Свобода, по Сент-Экзюпери, обретает позитивную направленность, когда человек понимает себя как гражданина планеты, того ветвящегося дерева, которое являет собой человеческий род. Символ ветвящегося дерева, питаемого соками Земли, проходит во многих крупных произведениях писателя, побуждая нас к осмыслению универсальной ценности жизни и человеческого рода. Об этом он говорит в «Планете людей», описывая похороны старой крестьянки, давшей жизнь своим сыновьям: «Так от поколения к поколению передается жизнь– медленно, как растет дерево,– а с нею передается и сознание. Какое поразительное восхождение!» Рассуждая так, писатель отнюдь не стремится забыть о своеобразии каждой из ветвей рода человеческого. Он продолжает свои размышления в «Военном летчике»: «Дерево тоже проявляет себя в ветвях, не похожих на корни. И если в Норвегии пишут сказки про снег, если в Голландии выращивают тюльпаны, если в Испании импровизируют фламенко, все это обогащает человека, живущего в каждом из нас. Поэтому, быть может, мы, летчики группы 2/33, хотели сражаться за Норвегию...» Каждая личность и народ, рассуждает Сент-Экзюпери, призваны внести свой вклад в самосовершенствование человека и рода людского, и важным залогом того могут быть любовь к ближнему и универсальная ответственность каждого за все, что вершится на планете.

Культура видится Сент-Экзюпери царством высших духовных начал человеческой жизни, сферой, в которой люди устремлены к вечным ценностям – Благу, Истине и Красоте. «Духовная культура – это наследие верований, обычаев и знаний, накопленных веками,– иногда их трудно оправдать логически, но они содержат свое оправдание в самих себе, как дороги, если они куда-нибудь ведут, потому что это наследие открывает человеку его внутреннюю беспредельность». Человек обретает внутреннюю жизнь, приобщаясь к пространству духовной культуры.
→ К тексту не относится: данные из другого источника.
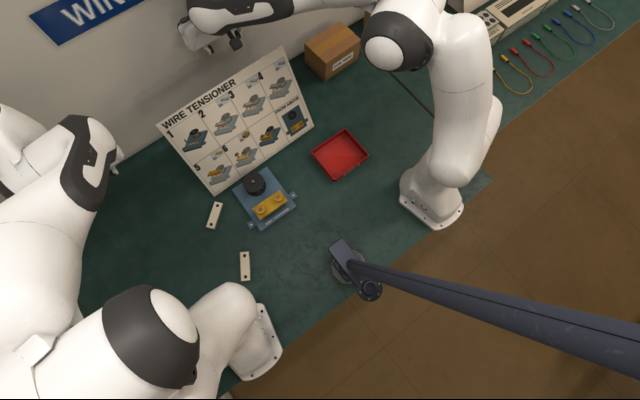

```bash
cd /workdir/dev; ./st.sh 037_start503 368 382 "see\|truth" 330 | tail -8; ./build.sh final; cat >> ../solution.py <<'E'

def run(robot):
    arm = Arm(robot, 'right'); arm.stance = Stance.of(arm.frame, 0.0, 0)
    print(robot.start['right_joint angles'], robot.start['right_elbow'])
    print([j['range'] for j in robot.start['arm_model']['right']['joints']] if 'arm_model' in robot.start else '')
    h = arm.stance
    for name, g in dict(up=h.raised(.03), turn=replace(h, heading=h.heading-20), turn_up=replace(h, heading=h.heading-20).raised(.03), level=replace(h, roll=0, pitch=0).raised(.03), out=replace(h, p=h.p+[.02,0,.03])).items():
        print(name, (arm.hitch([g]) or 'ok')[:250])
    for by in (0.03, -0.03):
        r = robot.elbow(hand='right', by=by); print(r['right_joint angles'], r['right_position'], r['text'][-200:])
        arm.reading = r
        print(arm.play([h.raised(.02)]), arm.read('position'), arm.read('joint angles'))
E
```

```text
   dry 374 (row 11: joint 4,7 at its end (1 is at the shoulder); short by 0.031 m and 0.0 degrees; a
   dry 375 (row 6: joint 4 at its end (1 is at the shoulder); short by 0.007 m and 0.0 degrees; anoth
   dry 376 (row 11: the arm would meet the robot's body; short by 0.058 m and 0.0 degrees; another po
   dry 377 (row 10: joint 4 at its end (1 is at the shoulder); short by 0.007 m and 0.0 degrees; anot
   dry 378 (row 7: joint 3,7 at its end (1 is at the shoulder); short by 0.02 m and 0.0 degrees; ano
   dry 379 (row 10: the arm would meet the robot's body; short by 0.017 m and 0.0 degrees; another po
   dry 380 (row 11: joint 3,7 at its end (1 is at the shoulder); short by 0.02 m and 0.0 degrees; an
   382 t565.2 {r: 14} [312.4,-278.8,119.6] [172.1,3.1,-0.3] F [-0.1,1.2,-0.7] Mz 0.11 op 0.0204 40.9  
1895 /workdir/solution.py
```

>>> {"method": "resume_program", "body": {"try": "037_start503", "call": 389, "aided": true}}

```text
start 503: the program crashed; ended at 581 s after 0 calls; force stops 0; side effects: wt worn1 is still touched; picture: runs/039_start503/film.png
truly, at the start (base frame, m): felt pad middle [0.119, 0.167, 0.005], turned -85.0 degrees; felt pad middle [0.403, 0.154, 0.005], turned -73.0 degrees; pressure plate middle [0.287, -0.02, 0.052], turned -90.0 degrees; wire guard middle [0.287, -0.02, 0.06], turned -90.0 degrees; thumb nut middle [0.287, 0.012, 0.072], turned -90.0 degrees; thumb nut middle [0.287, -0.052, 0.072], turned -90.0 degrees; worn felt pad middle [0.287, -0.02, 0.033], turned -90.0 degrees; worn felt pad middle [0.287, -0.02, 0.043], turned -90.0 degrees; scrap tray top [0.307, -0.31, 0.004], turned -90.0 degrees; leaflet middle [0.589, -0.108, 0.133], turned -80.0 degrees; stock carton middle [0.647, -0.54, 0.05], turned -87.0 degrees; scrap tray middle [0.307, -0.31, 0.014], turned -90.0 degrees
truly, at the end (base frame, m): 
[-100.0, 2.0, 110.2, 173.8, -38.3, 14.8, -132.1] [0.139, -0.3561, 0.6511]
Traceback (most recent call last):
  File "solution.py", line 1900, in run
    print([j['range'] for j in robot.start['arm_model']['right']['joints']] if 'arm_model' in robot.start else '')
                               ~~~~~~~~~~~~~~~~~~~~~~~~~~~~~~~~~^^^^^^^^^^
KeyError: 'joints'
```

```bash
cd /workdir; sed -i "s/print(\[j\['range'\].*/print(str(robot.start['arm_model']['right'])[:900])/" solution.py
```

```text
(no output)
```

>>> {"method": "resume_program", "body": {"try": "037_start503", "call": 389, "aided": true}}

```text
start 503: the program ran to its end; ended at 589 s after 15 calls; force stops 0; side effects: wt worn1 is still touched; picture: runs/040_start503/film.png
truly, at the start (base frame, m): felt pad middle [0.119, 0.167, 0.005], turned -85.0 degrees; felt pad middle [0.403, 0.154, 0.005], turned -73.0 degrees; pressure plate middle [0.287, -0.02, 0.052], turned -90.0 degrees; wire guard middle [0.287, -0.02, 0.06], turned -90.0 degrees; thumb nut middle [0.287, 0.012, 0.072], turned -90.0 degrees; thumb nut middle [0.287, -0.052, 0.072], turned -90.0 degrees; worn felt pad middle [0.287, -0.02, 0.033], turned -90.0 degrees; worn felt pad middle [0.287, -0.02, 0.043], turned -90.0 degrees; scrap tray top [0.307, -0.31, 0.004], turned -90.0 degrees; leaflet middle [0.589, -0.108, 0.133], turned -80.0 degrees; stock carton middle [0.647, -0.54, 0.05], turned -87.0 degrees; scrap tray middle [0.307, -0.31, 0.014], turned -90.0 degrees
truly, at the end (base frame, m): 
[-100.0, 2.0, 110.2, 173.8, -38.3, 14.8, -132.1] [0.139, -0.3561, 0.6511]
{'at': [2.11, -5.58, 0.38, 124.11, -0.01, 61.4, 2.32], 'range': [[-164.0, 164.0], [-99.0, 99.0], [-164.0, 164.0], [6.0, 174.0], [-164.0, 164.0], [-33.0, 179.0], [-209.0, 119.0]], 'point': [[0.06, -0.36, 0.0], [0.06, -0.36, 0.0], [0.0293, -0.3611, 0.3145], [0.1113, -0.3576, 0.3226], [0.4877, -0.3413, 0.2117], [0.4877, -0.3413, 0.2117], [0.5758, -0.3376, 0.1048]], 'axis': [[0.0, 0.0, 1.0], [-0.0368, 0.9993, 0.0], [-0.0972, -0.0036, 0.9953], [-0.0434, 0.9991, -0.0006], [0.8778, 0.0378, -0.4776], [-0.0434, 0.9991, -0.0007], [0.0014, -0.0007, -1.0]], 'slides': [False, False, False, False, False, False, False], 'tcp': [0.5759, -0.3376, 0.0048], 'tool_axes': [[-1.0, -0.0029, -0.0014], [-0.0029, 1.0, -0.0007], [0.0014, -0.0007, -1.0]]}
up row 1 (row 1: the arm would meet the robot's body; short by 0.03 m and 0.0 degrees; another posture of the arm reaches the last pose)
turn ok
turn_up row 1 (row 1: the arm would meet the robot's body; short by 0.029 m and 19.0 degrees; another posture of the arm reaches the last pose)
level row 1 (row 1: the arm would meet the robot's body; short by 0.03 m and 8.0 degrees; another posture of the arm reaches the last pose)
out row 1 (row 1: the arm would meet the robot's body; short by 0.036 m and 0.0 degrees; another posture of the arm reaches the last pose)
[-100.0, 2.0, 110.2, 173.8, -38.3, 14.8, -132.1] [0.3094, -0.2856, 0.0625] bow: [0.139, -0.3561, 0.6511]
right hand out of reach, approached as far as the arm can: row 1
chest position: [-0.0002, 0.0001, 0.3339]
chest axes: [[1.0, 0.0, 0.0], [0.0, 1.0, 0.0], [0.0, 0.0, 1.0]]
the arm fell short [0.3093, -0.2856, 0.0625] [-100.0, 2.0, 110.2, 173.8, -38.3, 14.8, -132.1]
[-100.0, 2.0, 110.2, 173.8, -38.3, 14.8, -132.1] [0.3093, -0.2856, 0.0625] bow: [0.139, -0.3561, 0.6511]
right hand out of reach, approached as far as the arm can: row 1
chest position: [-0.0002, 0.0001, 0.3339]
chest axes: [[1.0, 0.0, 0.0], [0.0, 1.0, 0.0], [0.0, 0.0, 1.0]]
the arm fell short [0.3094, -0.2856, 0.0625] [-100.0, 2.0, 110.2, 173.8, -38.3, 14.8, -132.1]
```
Ее воплощения Сент-Экзюпери видит в предающемся молитве монахе-доминиканце, в Пастере, склонившемся над своим микроскопом, в безмолвно застывшем перед своим этюдом Сезанне. Духовная культура, ведущая человека к нетленным ценностям, погружает его в область беспредельного, но

-551-

одновременно – и это очень важно! – он говорит на языке своего времени, адресуясь к своему народу и сообществу людей.

Дух человека находится, по Сент-Экзюпери, в постоянном поиске скрытого смысла вещей, и для него становится очевидным, что всеобщие гуманистические ценности требуют сохранения мира. «Мир – это когда все вещи пребывают на своих местах и обретают истинный смысл, отчетливо проступающий сквозь их внешнюю оболочку. Когда они составляют часть чего-то большего, нежели они сами, как различные соли земли, соединившиеся в дереве». Мир мыслится Сент-Экзюпери как гармония смыслового содержания человеческой жизни, война – как его тотальный разлад. «Война... никто больше не заводит часов. Никто не убирает свеклу. Никто не чинит вагонов. И вода, предназначенная для утоления жажды или для стирки праздничных кружевных нарядов крестьянок, лужей растекается по церковной площади. И летом приходится умирать». Сент-Экзюпери не мог стоять в стороне от борьбы с фашистским варварством, был подлинным французским патриотом, но военный путь решения конфликтов между людьми казался ему всегда глубоко иррациональным, в принципе противоречащим ценностям жизни и культуры. Сам путь к победе виделся ему движением к финальному торжеству духа над абсурдом войны. Своей этикой любви и ответственности Сент-Экзюпери предвосхитил миропонимание людей конца XX столетия, для которых совершенно очевидно, что ядерная война может стать последним из вооруженных конфликтов, привести к финалу истории – клиоциду. Французский писатель хорошо понимал, что интеллект, покинувший орбиту общечеловеческих канонов, ценностей духа, ведет мировое сообщество к самоуничтожению, и современная ситуация все более и более обнаруживает его правоту.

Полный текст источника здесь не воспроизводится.